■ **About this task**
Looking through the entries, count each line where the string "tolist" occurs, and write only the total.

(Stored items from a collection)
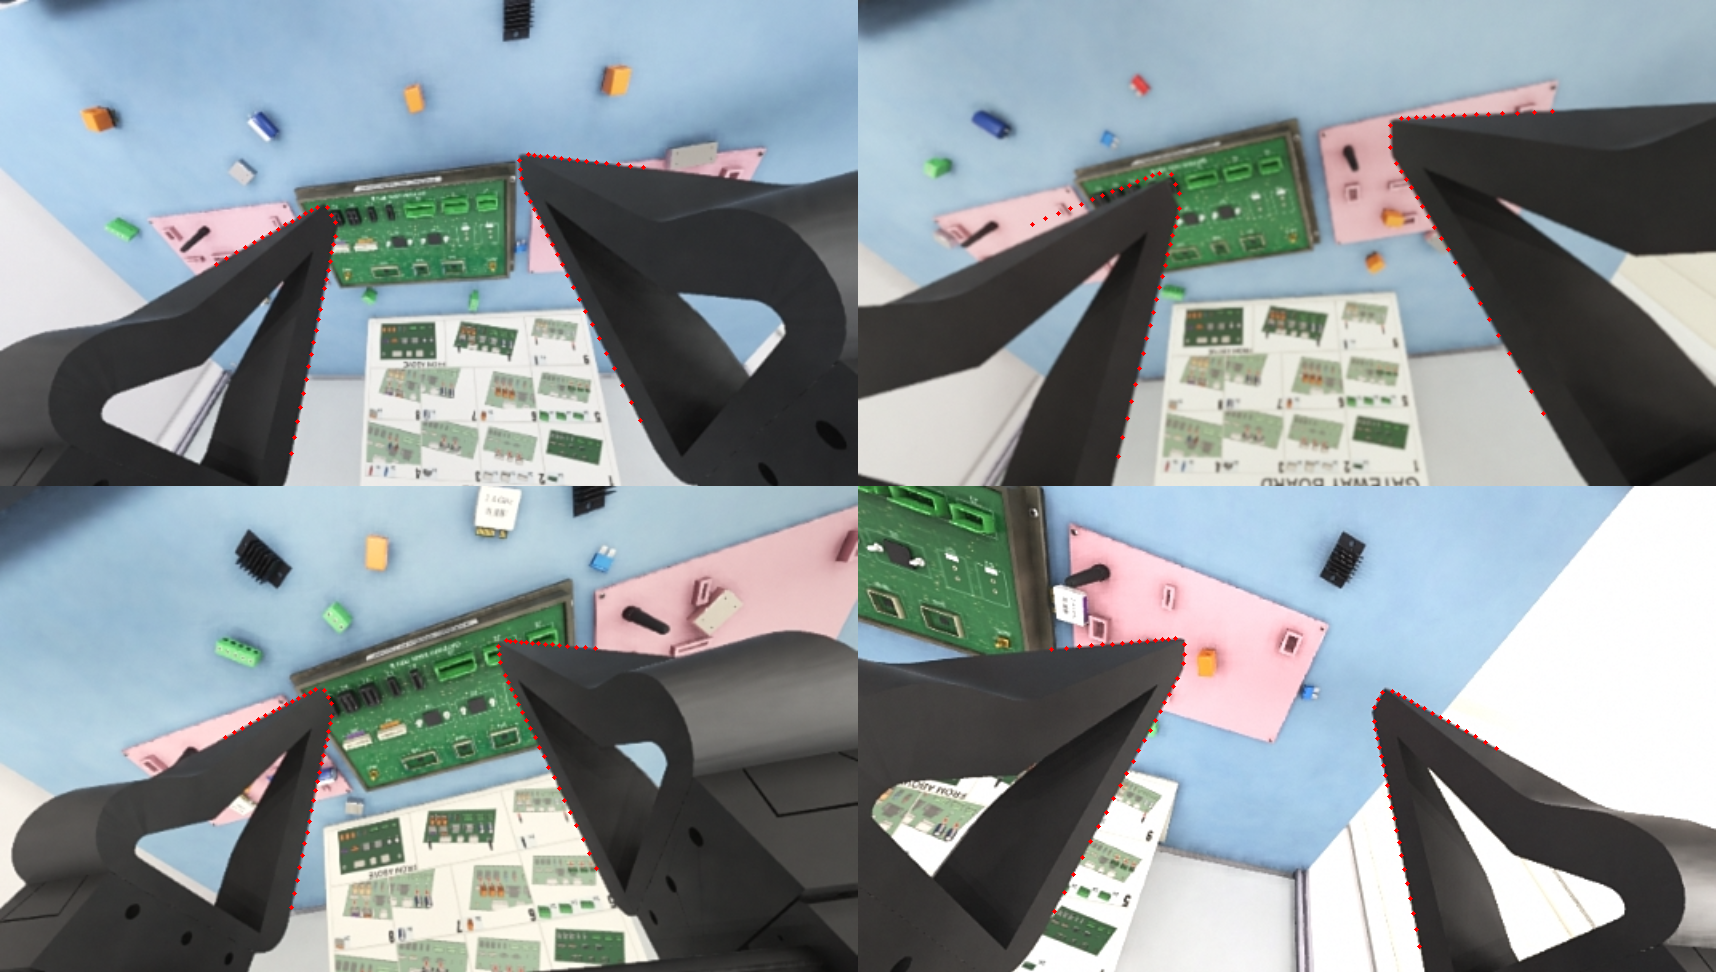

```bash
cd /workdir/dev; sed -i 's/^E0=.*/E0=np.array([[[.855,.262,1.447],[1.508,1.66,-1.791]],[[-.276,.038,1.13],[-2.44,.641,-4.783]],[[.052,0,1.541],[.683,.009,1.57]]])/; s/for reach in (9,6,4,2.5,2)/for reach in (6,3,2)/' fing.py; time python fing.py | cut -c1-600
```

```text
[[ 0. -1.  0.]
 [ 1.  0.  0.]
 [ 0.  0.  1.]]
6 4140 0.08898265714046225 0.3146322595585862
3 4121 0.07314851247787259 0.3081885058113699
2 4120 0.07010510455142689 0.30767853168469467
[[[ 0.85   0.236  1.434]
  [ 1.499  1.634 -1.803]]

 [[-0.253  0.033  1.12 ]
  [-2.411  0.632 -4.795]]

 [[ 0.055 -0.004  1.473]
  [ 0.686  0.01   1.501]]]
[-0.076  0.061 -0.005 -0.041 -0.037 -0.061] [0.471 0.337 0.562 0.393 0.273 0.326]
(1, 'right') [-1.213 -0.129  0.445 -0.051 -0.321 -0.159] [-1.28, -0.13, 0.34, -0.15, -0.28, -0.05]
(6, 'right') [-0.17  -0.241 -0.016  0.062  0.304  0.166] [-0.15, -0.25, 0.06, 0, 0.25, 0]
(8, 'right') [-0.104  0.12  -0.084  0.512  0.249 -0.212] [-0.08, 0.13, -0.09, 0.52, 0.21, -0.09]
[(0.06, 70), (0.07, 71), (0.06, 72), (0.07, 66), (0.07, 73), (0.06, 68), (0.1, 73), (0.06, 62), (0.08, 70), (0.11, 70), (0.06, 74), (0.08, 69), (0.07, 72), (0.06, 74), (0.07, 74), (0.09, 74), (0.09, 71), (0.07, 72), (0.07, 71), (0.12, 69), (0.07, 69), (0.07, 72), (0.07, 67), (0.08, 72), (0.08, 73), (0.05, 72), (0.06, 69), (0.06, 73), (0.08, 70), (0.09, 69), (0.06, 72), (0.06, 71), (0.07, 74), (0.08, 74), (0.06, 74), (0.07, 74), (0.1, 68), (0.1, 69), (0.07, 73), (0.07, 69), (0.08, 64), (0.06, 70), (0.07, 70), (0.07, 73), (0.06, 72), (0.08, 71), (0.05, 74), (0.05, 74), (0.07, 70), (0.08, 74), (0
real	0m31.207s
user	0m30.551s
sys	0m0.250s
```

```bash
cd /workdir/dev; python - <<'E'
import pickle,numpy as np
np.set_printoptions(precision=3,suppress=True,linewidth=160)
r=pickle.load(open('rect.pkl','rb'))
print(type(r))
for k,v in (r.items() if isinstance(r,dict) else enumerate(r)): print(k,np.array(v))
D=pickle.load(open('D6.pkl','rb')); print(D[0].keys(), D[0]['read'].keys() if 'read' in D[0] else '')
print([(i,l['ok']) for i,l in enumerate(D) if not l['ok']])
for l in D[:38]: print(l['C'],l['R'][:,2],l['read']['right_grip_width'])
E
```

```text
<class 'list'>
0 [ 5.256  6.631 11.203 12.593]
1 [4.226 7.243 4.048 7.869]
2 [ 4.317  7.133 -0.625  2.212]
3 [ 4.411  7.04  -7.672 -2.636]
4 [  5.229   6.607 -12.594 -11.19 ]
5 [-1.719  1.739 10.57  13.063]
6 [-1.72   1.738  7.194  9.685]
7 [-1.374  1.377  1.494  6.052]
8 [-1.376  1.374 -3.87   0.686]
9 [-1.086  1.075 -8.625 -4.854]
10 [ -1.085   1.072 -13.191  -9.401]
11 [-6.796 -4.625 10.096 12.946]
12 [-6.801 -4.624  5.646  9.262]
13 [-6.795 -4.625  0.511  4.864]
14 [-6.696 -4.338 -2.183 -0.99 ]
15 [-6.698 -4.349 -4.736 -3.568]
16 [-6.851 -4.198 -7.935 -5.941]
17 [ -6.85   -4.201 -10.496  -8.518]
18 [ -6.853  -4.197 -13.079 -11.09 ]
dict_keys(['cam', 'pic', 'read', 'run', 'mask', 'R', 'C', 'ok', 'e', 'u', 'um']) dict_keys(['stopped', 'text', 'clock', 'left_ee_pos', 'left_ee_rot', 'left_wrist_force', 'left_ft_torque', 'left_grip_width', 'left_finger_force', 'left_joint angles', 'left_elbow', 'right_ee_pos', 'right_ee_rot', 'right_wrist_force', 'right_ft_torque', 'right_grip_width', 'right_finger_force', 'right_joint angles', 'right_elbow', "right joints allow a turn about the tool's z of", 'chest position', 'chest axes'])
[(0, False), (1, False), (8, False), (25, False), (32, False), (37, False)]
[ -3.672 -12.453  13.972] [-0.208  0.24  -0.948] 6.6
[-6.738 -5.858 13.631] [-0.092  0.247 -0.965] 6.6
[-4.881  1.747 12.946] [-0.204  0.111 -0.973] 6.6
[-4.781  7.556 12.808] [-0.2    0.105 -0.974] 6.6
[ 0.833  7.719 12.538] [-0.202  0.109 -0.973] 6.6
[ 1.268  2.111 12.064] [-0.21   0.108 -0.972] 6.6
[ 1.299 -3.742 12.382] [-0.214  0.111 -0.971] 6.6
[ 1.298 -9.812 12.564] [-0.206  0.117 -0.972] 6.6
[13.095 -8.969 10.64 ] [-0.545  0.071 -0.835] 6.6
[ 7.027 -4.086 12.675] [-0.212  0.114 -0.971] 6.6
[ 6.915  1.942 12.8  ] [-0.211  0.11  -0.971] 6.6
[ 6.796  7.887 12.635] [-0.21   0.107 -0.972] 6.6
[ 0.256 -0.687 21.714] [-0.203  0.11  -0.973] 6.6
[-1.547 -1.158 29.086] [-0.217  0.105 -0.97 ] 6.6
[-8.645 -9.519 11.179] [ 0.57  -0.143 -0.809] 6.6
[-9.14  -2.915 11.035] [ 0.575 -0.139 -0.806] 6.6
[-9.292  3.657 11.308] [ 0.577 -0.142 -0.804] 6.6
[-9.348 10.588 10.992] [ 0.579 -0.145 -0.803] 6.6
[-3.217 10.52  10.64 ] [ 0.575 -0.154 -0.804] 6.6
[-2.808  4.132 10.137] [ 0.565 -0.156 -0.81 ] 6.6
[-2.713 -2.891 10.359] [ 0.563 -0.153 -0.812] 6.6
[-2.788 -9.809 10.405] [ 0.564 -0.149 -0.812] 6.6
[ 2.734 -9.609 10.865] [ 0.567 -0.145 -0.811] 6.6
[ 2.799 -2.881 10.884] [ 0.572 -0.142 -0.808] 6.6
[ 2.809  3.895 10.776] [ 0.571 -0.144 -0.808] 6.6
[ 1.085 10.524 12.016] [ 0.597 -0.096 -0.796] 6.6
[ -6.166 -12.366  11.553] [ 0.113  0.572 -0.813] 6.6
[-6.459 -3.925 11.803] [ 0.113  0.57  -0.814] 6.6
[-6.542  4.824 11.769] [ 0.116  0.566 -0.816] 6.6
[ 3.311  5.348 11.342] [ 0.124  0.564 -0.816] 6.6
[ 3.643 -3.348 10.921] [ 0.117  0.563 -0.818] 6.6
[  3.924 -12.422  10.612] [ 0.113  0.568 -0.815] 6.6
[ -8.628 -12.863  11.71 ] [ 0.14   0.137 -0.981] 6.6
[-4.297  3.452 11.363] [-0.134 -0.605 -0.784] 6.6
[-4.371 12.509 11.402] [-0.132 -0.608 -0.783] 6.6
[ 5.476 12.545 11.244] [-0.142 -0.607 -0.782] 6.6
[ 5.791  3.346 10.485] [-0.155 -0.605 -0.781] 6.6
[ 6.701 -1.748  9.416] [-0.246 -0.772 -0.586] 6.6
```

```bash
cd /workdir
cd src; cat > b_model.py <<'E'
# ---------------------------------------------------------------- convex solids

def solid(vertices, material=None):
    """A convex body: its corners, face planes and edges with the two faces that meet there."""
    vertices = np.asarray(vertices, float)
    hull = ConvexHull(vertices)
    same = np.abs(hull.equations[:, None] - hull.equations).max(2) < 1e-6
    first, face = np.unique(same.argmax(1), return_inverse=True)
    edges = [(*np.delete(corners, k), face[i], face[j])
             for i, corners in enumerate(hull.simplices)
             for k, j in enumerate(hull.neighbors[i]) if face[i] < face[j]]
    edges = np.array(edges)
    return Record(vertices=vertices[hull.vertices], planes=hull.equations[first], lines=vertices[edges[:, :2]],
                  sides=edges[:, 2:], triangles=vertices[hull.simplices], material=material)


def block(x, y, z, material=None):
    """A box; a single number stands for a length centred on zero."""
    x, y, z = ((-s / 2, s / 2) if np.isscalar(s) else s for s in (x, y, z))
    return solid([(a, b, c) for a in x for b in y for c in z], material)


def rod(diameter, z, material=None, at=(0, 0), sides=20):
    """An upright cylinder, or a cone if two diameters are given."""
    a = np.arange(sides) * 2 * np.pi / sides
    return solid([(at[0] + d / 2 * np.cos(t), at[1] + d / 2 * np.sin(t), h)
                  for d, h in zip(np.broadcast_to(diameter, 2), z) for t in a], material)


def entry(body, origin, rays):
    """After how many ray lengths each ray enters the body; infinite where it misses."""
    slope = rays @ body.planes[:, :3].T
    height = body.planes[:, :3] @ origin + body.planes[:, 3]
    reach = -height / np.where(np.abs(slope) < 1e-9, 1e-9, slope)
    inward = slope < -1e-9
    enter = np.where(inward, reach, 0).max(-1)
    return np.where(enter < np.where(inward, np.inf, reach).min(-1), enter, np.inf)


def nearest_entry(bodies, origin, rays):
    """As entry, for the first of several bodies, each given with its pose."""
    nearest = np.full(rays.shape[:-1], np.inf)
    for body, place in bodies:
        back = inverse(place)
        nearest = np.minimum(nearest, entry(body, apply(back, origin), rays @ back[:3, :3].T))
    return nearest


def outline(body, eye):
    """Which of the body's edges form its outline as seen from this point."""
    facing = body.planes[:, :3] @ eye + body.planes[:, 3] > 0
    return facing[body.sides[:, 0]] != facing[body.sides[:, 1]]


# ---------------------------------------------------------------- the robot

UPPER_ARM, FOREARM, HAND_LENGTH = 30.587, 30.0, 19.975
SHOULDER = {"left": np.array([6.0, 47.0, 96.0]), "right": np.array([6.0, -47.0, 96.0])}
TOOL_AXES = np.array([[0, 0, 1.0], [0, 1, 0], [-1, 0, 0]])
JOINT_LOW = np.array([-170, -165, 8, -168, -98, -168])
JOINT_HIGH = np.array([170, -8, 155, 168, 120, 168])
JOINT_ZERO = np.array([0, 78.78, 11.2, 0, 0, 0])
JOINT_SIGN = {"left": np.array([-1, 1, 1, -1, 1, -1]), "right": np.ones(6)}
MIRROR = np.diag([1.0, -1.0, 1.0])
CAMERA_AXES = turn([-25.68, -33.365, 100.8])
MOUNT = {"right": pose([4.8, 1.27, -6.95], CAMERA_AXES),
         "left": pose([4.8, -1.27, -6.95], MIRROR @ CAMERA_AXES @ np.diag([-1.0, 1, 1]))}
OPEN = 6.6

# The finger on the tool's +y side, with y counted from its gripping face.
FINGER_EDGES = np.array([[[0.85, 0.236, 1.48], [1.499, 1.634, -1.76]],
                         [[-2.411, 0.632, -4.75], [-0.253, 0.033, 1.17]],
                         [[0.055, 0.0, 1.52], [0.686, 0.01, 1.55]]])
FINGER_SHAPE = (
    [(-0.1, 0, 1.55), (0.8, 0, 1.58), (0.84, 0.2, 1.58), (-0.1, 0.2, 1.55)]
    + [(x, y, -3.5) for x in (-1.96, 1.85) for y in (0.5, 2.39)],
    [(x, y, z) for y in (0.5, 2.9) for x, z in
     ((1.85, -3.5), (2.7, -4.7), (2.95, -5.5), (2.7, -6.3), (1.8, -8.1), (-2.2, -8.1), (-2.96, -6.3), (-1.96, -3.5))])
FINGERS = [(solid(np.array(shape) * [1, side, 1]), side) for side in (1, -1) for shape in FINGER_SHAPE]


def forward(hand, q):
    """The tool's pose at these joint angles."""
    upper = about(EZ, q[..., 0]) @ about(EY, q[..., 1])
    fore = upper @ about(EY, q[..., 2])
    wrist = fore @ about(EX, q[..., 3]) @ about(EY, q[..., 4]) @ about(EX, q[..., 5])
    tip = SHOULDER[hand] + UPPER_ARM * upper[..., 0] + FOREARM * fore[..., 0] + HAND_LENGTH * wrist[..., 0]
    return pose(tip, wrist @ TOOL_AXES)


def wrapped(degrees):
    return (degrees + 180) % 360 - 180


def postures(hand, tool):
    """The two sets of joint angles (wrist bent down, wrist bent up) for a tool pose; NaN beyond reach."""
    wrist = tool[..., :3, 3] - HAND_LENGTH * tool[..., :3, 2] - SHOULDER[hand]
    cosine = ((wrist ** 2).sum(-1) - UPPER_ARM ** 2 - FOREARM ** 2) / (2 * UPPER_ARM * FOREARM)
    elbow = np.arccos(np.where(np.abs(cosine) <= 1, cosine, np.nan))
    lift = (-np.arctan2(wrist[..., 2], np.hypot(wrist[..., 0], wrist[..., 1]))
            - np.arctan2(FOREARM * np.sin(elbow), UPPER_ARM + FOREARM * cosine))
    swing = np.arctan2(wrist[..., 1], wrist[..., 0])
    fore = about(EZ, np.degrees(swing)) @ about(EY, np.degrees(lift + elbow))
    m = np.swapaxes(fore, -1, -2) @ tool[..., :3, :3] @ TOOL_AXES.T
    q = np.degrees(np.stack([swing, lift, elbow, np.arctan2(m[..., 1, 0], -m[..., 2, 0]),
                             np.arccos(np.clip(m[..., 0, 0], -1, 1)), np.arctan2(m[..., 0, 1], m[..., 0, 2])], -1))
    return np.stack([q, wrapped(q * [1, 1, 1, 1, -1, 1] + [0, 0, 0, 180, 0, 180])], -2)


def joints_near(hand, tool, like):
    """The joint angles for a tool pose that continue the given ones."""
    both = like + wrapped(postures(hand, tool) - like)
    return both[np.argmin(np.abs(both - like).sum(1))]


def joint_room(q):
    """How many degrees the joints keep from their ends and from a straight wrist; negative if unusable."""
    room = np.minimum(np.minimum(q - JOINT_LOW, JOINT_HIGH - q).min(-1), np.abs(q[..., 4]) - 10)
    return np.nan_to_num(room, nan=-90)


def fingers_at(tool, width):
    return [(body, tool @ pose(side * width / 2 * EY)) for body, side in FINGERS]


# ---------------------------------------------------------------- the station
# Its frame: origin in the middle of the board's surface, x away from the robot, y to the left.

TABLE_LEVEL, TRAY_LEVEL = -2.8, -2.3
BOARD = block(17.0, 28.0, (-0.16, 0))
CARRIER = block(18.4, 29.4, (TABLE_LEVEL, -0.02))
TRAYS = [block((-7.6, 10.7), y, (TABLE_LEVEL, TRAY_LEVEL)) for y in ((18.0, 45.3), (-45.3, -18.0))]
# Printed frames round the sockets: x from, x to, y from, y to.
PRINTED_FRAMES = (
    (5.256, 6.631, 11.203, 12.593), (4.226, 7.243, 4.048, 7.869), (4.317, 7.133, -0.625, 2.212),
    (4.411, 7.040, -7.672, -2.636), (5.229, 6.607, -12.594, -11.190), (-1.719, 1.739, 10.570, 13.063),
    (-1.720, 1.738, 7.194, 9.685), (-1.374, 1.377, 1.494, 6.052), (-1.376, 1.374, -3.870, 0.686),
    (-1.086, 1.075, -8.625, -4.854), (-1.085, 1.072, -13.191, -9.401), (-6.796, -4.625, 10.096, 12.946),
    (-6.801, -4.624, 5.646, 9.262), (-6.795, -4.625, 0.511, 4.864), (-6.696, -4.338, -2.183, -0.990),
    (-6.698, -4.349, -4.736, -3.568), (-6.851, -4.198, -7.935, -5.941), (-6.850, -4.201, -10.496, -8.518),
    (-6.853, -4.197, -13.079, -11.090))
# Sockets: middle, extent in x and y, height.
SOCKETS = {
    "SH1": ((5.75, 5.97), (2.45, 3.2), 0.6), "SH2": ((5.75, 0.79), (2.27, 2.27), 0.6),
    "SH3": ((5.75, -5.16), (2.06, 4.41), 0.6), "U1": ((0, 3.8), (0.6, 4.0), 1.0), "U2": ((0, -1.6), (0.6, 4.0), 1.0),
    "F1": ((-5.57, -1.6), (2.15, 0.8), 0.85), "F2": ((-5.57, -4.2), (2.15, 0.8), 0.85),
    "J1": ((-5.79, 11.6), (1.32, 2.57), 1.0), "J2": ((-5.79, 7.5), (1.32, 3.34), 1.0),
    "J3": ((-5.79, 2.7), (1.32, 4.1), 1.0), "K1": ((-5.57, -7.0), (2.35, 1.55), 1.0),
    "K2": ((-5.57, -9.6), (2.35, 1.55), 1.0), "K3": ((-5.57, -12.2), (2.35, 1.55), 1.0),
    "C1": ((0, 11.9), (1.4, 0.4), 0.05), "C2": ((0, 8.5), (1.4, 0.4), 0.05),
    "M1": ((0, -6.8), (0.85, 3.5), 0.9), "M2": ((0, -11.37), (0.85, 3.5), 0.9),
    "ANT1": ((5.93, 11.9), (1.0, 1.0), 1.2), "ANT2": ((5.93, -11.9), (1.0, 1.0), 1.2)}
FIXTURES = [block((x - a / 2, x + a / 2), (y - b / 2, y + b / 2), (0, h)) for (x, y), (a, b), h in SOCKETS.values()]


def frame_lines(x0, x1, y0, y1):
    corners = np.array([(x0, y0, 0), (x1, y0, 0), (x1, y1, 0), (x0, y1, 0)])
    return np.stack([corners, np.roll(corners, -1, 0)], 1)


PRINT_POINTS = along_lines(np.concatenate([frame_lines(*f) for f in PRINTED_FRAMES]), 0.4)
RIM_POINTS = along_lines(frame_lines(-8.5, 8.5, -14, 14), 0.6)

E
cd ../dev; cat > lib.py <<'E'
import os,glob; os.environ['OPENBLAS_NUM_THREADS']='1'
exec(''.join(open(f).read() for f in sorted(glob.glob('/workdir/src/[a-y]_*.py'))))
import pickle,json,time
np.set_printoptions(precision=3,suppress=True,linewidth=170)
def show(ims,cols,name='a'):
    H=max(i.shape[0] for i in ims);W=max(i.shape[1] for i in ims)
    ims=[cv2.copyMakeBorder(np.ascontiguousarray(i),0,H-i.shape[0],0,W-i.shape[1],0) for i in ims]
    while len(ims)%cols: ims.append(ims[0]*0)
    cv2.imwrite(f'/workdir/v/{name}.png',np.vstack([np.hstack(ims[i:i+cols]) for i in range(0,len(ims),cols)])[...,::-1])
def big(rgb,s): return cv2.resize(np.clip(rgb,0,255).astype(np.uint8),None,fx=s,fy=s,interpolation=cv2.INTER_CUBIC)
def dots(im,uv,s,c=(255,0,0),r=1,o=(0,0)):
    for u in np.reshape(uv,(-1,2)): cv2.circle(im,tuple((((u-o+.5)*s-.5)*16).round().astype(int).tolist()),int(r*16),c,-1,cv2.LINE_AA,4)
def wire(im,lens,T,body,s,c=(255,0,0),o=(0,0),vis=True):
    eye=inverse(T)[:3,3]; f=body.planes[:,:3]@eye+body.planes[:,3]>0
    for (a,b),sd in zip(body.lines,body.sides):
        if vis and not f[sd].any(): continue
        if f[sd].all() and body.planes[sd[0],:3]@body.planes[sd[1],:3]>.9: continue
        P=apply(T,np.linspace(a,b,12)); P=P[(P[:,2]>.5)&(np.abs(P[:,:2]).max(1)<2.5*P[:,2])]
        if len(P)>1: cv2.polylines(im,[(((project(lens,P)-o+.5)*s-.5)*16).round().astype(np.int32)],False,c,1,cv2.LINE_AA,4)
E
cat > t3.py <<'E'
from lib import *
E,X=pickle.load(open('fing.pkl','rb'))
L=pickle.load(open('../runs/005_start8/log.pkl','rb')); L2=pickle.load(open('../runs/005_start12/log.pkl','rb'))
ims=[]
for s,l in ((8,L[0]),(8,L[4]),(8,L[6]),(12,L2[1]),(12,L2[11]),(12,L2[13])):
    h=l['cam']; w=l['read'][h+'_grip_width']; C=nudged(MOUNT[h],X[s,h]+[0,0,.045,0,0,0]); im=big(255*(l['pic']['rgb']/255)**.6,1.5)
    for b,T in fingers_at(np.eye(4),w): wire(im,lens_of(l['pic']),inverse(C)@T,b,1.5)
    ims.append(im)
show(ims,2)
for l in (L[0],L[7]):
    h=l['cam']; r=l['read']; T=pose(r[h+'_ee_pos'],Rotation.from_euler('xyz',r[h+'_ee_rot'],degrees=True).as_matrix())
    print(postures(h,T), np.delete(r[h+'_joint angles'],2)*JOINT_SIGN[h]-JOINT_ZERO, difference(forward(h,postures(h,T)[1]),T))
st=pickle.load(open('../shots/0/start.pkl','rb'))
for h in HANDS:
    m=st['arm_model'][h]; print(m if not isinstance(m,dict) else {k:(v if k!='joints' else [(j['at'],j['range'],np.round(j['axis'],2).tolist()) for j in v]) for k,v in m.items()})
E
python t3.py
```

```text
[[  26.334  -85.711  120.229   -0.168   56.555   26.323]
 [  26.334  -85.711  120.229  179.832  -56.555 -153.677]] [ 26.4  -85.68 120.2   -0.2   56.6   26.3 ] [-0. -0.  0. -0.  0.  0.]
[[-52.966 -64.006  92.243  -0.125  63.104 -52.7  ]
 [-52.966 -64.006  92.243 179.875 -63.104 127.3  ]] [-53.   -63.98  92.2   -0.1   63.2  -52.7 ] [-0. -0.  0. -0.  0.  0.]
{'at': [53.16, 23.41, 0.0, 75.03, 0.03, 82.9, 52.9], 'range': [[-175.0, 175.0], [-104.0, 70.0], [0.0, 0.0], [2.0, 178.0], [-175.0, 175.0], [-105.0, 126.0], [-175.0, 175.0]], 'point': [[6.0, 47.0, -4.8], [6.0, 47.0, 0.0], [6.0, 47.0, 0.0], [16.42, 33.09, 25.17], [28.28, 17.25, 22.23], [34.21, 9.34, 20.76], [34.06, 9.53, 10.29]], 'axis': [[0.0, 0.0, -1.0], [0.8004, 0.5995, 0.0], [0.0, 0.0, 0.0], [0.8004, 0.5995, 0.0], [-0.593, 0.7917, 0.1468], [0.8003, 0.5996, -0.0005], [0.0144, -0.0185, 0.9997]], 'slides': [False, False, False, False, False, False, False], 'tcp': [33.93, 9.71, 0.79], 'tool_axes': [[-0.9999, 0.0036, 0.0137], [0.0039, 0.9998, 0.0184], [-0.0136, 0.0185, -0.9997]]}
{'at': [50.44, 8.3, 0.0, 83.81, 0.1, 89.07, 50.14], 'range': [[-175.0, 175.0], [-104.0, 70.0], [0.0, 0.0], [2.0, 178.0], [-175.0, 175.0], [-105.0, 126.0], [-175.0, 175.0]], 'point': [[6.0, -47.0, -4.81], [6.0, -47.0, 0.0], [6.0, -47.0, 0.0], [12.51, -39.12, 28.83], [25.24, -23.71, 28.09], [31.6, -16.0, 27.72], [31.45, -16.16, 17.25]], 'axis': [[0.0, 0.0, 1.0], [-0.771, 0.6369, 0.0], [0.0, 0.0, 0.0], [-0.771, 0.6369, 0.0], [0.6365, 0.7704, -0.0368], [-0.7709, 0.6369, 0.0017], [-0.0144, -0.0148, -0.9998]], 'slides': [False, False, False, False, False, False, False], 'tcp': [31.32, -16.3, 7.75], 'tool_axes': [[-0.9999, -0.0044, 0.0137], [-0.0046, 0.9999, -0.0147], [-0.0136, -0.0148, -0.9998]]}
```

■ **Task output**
2